The Equal Employment Opportunities Commission (EEOC) has filed suit against three U.S. employers for sex discrimination in hiring. The lawsuits allege overt bias against female job candidates in the form of bogus physical tests, physical appearance, and a blatant “no girls allowed” hiring policy.

EEOC takes a strong stand against gender bias

Perhaps it was simply a coincidence of timing. But the EEOC is sending a message in three unconnected cases that gender discrimination will not be tolerated in 21st century America. When the EEOC was unable to resolve each of the cases through pre-litigation channels, it filed suit against a railroad (CSX Transportation), a shipping company (R&L Carriers) and a parking management service.

  • At CSX, female applicants failed physical requirement tests at a substantially higher rate than male candidates. Rather than indicating women are physically unfit for the industry, the EEOC contends that the tests favor men through arbitrary benchmarks.

Apparent rationale: They all take the same test. Not our fault if the ladies can’t cut it.

  • In the Eagle Parking case, a woman was turned down on the presumption – based on nothing more than her appearance – that she could not handle the “physicality” of the job. She was urged to apply for a desk job instead.
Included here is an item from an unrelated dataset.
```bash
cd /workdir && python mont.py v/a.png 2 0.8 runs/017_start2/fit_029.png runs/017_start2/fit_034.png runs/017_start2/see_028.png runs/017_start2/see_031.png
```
Apparent rationale: In the manager’s professional opinion, based on years of parking cars, a woman could not perform such a back-breaking feat.

  • In the R&L Carriers case, the EEOC alleges straight-up discrimination; no women are hired as dockworker and loaders, even when they are qualified candidates.

Apparent rationale: Some jobs are for dudes, and you’re not a dude.

Physical requirements can be an unfair barrier to women

The EEOC litigation will prompt a close look at physical ability requirements in candidate screening and hiring, particularly in traditionally male occupations. Courts have generally upheld the right of employers to use physical ability as a hiring criteria, with a few caveats: (a) physical tests must reflect the actual job duties, and (b) minimum requirements cannot be set arbitrarily high to exclude women.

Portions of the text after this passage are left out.